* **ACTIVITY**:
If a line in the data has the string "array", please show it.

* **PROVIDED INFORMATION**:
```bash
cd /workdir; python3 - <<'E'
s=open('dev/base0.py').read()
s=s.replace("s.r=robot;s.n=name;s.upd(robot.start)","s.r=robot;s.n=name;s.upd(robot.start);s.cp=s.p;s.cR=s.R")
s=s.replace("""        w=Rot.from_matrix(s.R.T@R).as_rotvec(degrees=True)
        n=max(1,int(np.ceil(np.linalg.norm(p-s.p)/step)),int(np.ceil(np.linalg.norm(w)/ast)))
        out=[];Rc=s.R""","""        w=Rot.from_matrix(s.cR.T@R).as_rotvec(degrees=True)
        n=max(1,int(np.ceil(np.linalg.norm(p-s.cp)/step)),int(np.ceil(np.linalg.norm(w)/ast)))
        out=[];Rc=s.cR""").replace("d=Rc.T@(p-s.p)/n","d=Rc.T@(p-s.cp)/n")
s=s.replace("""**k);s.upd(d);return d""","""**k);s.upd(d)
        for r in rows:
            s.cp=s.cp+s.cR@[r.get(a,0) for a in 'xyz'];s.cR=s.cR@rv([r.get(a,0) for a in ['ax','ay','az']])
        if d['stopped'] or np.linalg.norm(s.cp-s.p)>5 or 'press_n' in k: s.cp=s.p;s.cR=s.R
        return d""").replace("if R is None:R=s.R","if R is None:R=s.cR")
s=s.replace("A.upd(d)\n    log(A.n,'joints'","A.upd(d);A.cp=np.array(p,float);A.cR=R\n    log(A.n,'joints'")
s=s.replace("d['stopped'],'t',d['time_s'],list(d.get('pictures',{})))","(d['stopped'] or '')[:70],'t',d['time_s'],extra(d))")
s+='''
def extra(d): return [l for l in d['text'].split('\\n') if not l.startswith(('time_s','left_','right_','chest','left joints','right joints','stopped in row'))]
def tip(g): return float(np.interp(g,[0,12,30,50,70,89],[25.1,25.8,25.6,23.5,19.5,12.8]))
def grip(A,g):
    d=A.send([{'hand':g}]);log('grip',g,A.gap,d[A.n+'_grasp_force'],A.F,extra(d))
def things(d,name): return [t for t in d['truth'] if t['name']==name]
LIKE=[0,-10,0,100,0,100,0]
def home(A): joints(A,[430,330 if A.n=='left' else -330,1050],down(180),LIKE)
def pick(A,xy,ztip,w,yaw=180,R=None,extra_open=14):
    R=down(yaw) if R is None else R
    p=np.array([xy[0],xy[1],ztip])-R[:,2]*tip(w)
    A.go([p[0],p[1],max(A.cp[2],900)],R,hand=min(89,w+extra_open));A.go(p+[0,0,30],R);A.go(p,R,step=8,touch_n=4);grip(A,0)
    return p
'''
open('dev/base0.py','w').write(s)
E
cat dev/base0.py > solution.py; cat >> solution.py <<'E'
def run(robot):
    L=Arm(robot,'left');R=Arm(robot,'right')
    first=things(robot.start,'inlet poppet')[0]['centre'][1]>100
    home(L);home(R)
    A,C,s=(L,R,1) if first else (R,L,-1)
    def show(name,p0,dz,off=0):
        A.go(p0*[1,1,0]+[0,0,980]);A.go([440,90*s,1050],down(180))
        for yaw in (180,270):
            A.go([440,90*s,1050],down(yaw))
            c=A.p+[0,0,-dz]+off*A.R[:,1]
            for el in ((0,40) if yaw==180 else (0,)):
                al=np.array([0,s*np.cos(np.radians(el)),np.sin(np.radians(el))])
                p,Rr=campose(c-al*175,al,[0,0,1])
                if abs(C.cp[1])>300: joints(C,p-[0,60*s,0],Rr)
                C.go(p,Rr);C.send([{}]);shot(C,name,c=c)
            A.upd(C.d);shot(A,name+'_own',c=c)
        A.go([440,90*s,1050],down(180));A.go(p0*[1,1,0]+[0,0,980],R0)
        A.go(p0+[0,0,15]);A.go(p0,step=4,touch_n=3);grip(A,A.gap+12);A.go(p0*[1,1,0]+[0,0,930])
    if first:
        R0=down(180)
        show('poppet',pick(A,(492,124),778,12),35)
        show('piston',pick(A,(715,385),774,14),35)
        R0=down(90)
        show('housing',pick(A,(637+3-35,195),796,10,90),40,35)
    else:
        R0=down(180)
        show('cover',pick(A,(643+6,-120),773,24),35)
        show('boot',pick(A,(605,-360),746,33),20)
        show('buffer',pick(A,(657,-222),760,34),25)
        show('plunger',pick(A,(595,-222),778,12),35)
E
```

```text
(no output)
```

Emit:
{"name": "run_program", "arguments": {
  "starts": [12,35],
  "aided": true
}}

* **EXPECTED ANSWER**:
s=s.replace("A.upd(d)\n    log(A.n,'joints'","A.upd(d);A.cp=np.array(p,float);A.cR=R\n    log(A.n,'joints'")
    p=np.array([xy[0],xy[1],ztip])-R[:,2]*tip(w)
                al=np.array([0,s*np.cos(np.radians(el)),np.sin(np.radians(el))])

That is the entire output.